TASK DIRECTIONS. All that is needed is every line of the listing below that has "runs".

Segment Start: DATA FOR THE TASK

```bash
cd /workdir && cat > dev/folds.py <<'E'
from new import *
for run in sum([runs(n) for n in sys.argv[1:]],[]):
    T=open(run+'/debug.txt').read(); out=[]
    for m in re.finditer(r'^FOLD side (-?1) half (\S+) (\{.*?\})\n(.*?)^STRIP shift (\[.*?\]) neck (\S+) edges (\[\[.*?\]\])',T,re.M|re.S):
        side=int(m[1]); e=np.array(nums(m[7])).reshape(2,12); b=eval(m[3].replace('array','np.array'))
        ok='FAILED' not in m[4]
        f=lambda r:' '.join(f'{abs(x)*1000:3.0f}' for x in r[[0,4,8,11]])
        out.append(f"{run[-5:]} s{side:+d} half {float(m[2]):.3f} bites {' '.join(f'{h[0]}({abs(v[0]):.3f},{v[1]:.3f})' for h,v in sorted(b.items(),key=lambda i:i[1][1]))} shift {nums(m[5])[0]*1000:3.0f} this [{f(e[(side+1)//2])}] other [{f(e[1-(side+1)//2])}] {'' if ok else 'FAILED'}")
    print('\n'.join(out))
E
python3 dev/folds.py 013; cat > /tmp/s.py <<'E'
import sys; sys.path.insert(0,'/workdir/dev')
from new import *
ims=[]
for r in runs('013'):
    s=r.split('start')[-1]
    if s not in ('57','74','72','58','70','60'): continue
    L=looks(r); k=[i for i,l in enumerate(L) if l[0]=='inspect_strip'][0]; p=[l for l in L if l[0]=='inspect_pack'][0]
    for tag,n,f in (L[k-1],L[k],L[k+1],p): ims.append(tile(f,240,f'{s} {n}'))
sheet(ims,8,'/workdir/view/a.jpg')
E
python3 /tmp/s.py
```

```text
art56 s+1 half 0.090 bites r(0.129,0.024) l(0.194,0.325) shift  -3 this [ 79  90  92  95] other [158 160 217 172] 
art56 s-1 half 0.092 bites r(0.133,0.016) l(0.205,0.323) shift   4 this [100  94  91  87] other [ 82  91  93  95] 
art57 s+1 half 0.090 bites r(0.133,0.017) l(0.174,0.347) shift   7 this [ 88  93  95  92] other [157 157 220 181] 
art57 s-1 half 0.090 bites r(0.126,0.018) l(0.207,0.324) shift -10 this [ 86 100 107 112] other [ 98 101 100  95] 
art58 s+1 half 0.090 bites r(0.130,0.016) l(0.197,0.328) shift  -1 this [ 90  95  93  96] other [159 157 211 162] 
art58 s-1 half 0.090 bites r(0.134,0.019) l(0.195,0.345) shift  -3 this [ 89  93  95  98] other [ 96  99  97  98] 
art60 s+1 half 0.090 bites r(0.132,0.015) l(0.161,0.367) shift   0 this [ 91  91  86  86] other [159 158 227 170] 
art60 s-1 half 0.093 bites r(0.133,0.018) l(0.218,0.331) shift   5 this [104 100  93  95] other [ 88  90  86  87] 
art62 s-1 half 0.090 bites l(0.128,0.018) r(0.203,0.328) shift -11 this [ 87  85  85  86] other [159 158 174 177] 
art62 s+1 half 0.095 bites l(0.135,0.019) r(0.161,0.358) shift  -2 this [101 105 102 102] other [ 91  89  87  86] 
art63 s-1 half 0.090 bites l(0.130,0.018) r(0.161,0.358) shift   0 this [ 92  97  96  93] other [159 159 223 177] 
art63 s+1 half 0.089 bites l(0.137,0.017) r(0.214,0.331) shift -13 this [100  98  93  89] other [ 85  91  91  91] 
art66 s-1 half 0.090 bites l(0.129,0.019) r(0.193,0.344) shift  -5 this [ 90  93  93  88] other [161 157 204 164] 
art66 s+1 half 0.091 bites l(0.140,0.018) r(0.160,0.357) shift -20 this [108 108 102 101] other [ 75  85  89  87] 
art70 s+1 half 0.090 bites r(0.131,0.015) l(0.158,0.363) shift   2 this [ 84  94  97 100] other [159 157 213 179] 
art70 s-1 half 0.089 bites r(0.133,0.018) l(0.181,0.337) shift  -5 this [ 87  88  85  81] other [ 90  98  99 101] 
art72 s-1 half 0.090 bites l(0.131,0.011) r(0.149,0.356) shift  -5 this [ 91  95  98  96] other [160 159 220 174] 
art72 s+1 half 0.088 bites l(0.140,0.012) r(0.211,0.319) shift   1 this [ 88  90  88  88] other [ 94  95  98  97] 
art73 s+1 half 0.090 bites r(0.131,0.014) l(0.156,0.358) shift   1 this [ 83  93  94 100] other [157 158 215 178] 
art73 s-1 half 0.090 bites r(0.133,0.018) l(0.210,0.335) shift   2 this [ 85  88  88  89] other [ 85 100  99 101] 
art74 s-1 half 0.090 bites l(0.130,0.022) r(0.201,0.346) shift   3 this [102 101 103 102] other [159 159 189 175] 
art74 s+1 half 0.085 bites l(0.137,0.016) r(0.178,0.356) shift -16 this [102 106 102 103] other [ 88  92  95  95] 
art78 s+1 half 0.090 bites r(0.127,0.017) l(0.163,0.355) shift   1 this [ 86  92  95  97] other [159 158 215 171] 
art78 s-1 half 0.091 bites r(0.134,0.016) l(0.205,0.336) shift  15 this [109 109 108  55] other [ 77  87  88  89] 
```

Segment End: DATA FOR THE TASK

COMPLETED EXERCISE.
for run in sum([runs(n) for n in sys.argv[1:]],[]):
for r in runs('013'):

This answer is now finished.